涙の理由がわかるのに、少し間があってとまどった。

ガクっと力が抜けて、何も手に付かなくなってしまった。お花と、それから、ちゃんと花を咲かせるひまわりの種を買いに行かなくては…。はむきちと一緒に埋めたおやつ用のひまたねは、芽を出してくれなかったから…。自転車をこぎながら、こみ上げてくる涙をこらえる。ビュンビュンビュンビュンこぐ…
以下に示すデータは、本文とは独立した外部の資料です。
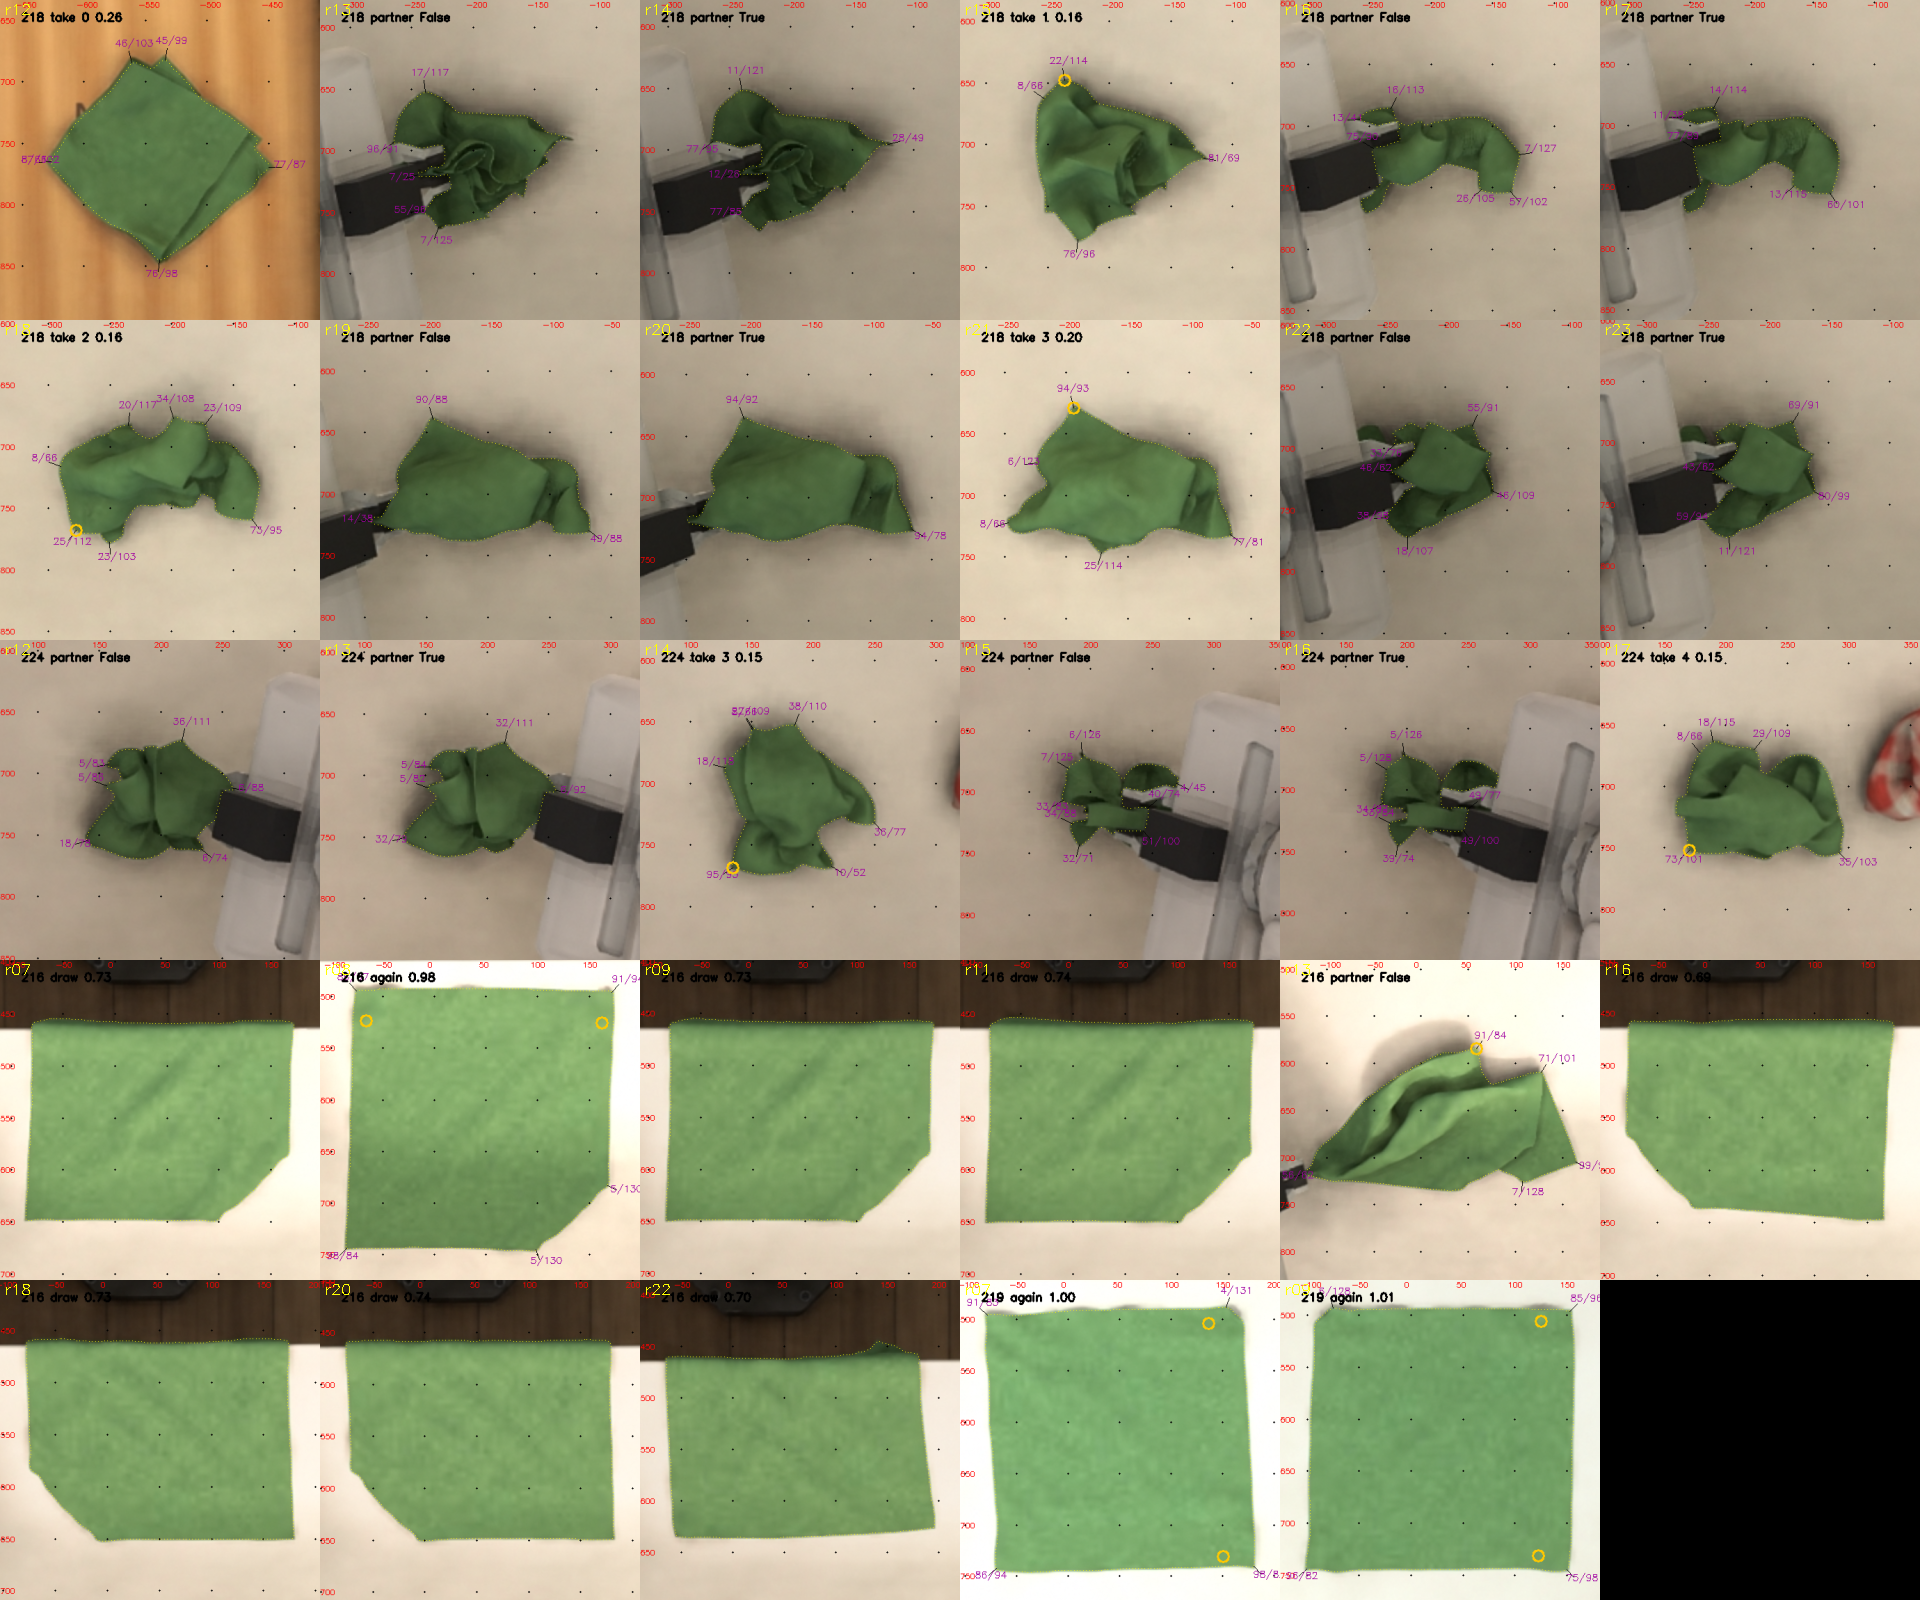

もう、ハムスターは飼わない。昨年、takubonがアレルギー症状を発症してしまった。ハムスターがアレルゲンではないにしても、動物と同居は好ましい環境とは言えないだろう…と、いうことで、チビで最後と決めていた。だから、もっともっと一緒にいたかった。長生きして欲しかった。

バカみたいだけど…
もしかしたら、死んでしまったなんて間違いで、帰ったらいつも通りお気に入りのお皿の上でまったりしてるかも…。で、いつものように私に気づいて「出せ出せ!手に載せろ!」と、小さな前足で要求してくれるかも…
と、思いながら、急いで家に帰った。けど、間違いじゃなかった…。

滅多にしない実家への電話、滅多に来ない実家からの電話。便りがないのは元気な証拠…でも、こういう時は、母のカンが鋭いのか、必ず連絡がある。はむきちの時もそうだった。母に打ち明けたら、少し気持ちが落ち着いた。

サヨナラしなくっちゃ…。チビの好きなもの、ひまたね・ペットミルク・高野豆腐を少しずつ一緒に埋める。それと買ってきたひまわりの種。ちゃんと花を咲かせるくれますように。